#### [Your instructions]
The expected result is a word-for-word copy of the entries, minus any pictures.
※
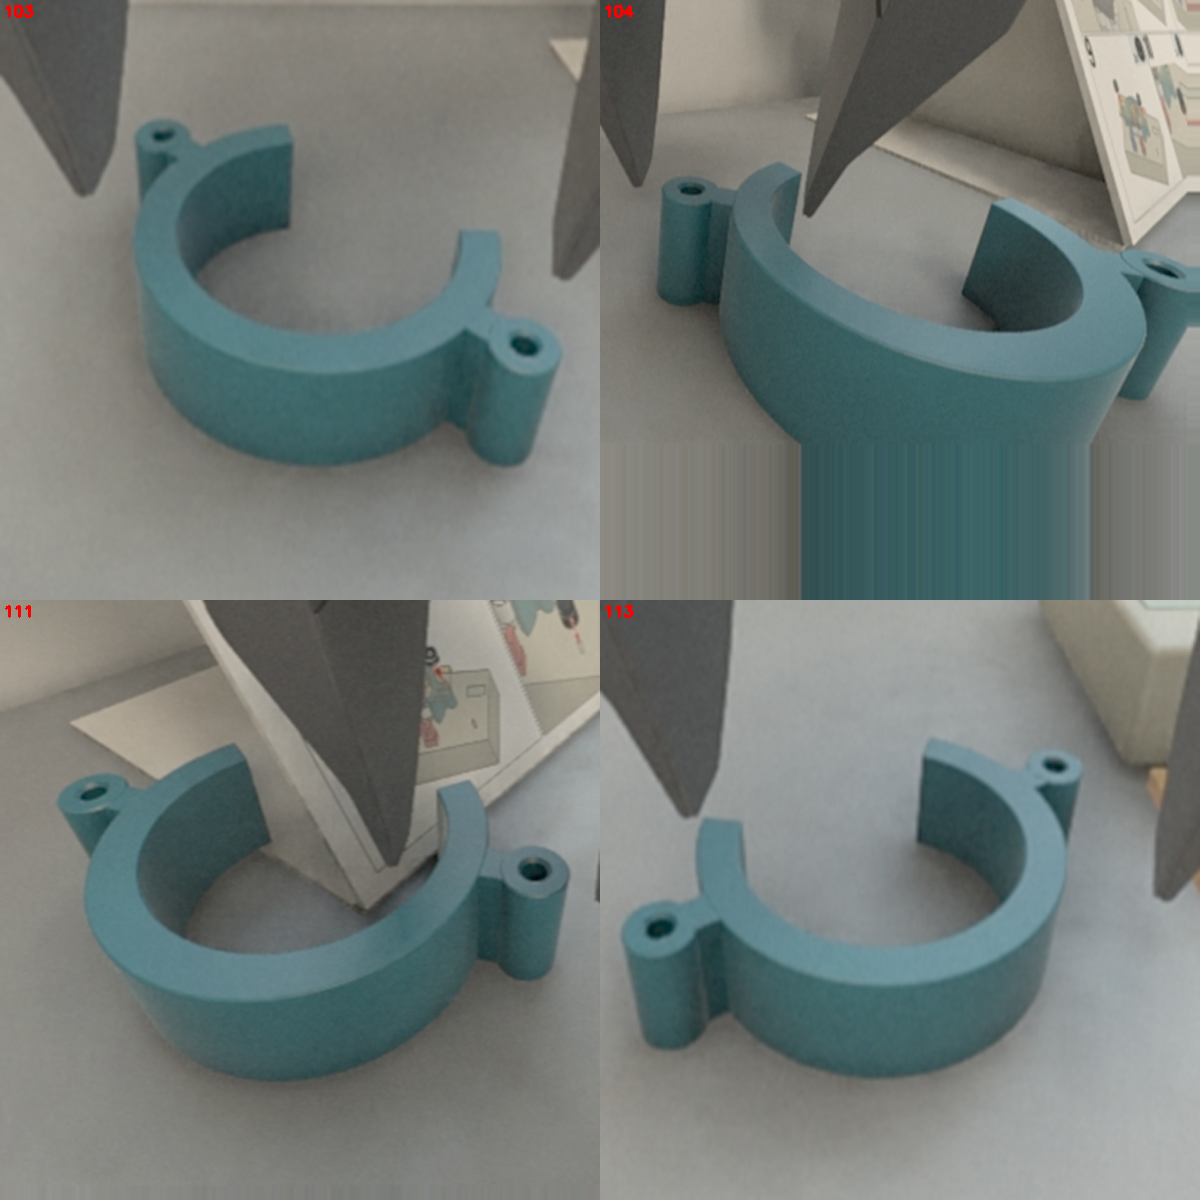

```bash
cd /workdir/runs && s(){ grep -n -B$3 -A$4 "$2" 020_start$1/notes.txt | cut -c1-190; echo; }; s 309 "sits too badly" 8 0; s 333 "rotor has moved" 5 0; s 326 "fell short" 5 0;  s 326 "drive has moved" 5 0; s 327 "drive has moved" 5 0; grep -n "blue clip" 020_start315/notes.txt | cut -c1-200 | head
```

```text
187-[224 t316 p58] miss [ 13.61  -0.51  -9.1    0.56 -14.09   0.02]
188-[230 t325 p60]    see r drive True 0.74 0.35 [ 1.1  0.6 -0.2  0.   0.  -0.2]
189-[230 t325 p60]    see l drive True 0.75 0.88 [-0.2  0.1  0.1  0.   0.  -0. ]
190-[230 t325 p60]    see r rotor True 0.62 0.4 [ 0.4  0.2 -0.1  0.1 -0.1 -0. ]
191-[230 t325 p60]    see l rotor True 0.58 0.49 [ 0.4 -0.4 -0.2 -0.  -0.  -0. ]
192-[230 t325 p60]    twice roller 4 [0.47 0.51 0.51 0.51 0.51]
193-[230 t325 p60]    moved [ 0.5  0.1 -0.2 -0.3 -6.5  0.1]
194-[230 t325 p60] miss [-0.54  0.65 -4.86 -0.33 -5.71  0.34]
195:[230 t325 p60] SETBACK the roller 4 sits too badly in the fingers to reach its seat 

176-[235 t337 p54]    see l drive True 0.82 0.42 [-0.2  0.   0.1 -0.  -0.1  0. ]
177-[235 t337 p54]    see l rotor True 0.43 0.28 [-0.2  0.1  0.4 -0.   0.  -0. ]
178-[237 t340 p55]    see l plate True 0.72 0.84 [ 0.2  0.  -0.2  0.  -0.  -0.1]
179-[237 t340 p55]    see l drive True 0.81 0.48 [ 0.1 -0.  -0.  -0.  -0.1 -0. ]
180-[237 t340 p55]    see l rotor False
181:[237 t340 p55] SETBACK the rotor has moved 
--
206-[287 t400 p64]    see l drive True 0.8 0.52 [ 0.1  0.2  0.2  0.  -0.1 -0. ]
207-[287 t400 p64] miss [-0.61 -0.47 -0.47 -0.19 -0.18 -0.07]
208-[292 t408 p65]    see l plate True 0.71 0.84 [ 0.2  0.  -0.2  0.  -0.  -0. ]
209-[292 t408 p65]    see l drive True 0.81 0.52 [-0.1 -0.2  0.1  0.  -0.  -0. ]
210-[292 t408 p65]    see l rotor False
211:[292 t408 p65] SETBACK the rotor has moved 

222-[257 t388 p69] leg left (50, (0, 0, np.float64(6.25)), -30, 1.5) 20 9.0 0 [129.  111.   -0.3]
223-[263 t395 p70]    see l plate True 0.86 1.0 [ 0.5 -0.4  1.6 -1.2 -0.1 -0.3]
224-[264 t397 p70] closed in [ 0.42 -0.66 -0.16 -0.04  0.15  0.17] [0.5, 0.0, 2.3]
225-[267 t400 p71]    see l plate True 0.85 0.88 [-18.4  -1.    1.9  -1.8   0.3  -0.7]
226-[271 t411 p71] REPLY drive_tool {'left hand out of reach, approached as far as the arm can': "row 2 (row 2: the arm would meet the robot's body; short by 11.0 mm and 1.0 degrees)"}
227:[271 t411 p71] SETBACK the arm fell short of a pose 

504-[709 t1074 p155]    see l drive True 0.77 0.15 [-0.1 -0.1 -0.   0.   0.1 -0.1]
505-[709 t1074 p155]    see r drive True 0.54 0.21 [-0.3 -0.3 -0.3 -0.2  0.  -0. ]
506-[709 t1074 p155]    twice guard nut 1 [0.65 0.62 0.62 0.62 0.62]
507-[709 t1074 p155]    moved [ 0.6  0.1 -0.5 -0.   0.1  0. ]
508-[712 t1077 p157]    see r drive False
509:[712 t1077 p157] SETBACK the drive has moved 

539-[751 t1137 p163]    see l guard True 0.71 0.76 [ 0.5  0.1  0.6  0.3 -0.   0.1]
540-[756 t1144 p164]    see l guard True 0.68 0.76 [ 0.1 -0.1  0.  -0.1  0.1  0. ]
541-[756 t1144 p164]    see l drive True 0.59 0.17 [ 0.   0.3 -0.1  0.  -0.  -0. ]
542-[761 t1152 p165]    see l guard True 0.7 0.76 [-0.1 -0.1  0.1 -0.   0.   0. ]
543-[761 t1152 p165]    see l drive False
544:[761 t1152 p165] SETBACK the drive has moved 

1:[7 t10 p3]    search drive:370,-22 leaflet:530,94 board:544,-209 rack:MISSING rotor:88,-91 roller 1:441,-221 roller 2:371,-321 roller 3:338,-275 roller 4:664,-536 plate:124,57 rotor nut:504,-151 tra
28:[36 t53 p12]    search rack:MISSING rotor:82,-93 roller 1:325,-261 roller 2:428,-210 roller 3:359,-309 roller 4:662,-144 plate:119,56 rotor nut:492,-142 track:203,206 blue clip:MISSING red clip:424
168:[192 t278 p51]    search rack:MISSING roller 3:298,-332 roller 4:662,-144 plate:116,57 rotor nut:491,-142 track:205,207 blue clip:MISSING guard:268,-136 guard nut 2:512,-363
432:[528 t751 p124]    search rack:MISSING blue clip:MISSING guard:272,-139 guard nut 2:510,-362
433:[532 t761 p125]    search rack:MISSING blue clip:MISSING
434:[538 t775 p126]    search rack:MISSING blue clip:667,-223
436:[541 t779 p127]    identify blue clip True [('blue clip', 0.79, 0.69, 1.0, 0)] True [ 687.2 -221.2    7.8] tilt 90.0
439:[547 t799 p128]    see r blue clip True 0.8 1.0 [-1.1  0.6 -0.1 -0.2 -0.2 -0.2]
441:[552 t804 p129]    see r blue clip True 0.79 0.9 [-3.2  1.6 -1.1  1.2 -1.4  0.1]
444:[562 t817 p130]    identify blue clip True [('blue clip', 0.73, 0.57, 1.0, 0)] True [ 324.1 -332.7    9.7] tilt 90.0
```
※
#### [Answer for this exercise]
```bash
cd /workdir/runs && s(){ grep -n -B$3 -A$4 "$2" 020_start$1/notes.txt | cut -c1-190; echo; }; s 309 "sits too badly" 8 0; s 333 "rotor has moved" 5 0; s 326 "fell short" 5 0;  s 326 "drive has moved" 5 0; s 327 "drive has moved" 5 0; grep -n "blue clip" 020_start315/notes.txt | cut -c1-200 | head
```

```text
187-[224 t316 p58] miss [ 13.61  -0.51  -9.1    0.56 -14.09   0.02]
188-[230 t325 p60]    see r drive True 0.74 0.35 [ 1.1  0.6 -0.2  0.   0.  -0.2]
189-[230 t325 p60]    see l drive True 0.75 0.88 [-0.2  0.1  0.1  0.   0.  -0. ]
190-[230 t325 p60]    see r rotor True 0.62 0.4 [ 0.4  0.2 -0.1  0.1 -0.1 -0. ]
191-[230 t325 p60]    see l rotor True 0.58 0.49 [ 0.4 -0.4 -0.2 -0.  -0.  -0. ]
192-[230 t325 p60]    twice roller 4 [0.47 0.51 0.51 0.51 0.51]
193-[230 t325 p60]    moved [ 0.5  0.1 -0.2 -0.3 -6.5  0.1]
194-[230 t325 p60] miss [-0.54  0.65 -4.86 -0.33 -5.71  0.34]
195:[230 t325 p60] SETBACK the roller 4 sits too badly in the fingers to reach its seat 

176-[235 t337 p54]    see l drive True 0.82 0.42 [-0.2  0.   0.1 -0.  -0.1  0. ]
177-[235 t337 p54]    see l rotor True 0.43 0.28 [-0.2  0.1  0.4 -0.   0.  -0. ]
178-[237 t340 p55]    see l plate True 0.72 0.84 [ 0.2  0.  -0.2  0.  -0.  -0.1]
179-[237 t340 p55]    see l drive True 0.81 0.48 [ 0.1 -0.  -0.  -0.  -0.1 -0. ]
180-[237 t340 p55]    see l rotor False
181:[237 t340 p55] SETBACK the rotor has moved 
--
206-[287 t400 p64]    see l drive True 0.8 0.52 [ 0.1  0.2  0.2  0.  -0.1 -0. ]
207-[287 t400 p64] miss [-0.61 -0.47 -0.47 -0.19 -0.18 -0.07]
208-[292 t408 p65]    see l plate True 0.71 0.84 [ 0.2  0.  -0.2  0.  -0.  -0. ]
209-[292 t408 p65]    see l drive True 0.81 0.52 [-0.1 -0.2  0.1  0.  -0.  -0. ]
210-[292 t408 p65]    see l rotor False
211:[292 t408 p65] SETBACK the rotor has moved 

222-[257 t388 p69] leg left (50, (0, 0, np.float64(6.25)), -30, 1.5) 20 9.0 0 [129.  111.   -0.3]
223-[263 t395 p70]    see l plate True 0.86 1.0 [ 0.5 -0.4  1.6 -1.2 -0.1 -0.3]
224-[264 t397 p70] closed in [ 0.42 -0.66 -0.16 -0.04  0.15  0.17] [0.5, 0.0, 2.3]
225-[267 t400 p71]    see l plate True 0.85 0.88 [-18.4  -1.    1.9  -1.8   0.3  -0.7]
226-[271 t411 p71] REPLY drive_tool {'left hand out of reach, approached as far as the arm can': "row 2 (row 2: the arm would meet the robot's body; short by 11.0 mm and 1.0 degrees)"}
227:[271 t411 p71] SETBACK the arm fell short of a pose 

504-[709 t1074 p155]    see l drive True 0.77 0.15 [-0.1 -0.1 -0.   0.   0.1 -0.1]
505-[709 t1074 p155]    see r drive True 0.54 0.21 [-0.3 -0.3 -0.3 -0.2  0.  -0. ]
506-[709 t1074 p155]    twice guard nut 1 [0.65 0.62 0.62 0.62 0.62]
507-[709 t1074 p155]    moved [ 0.6  0.1 -0.5 -0.   0.1  0. ]
508-[712 t1077 p157]    see r drive False
509:[712 t1077 p157] SETBACK the drive has moved 

539-[751 t1137 p163]    see l guard True 0.71 0.76 [ 0.5  0.1  0.6  0.3 -0.   0.1]
540-[756 t1144 p164]    see l guard True 0.68 0.76 [ 0.1 -0.1  0.  -0.1  0.1  0. ]
541-[756 t1144 p164]    see l drive True 0.59 0.17 [ 0.   0.3 -0.1  0.  -0.  -0. ]
542-[761 t1152 p165]    see l guard True 0.7 0.76 [-0.1 -0.1  0.1 -0.   0.   0. ]
543-[761 t1152 p165]    see l drive False
544:[761 t1152 p165] SETBACK the drive has moved 

1:[7 t10 p3]    search drive:370,-22 leaflet:530,94 board:544,-209 rack:MISSING rotor:88,-91 roller 1:441,-221 roller 2:371,-321 roller 3:338,-275 roller 4:664,-536 plate:124,57 rotor nut:504,-151 tra
28:[36 t53 p12]    search rack:MISSING rotor:82,-93 roller 1:325,-261 roller 2:428,-210 roller 3:359,-309 roller 4:662,-144 plate:119,56 rotor nut:492,-142 track:203,206 blue clip:MISSING red clip:424
168:[192 t278 p51]    search rack:MISSING roller 3:298,-332 roller 4:662,-144 plate:116,57 rotor nut:491,-142 track:205,207 blue clip:MISSING guard:268,-136 guard nut 2:512,-363
432:[528 t751 p124]    search rack:MISSING blue clip:MISSING guard:272,-139 guard nut 2:510,-362
433:[532 t761 p125]    search rack:MISSING blue clip:MISSING
434:[538 t775 p126]    search rack:MISSING blue clip:667,-223
436:[541 t779 p127]    identify blue clip True [('blue clip', 0.79, 0.69, 1.0, 0)] True [ 687.2 -221.2    7.8] tilt 90.0
439:[547 t799 p128]    see r blue clip True 0.8 1.0 [-1.1  0.6 -0.1 -0.2 -0.2 -0.2]
441:[552 t804 p129]    see r blue clip True 0.79 0.9 [-3.2  1.6 -1.1  1.2 -1.4  0.1]
444:[562 t817 p130]    identify blue clip True [('blue clip', 0.73, 0.57, 1.0, 0)] True [ 324.1 -332.7    9.7] tilt 90.0
```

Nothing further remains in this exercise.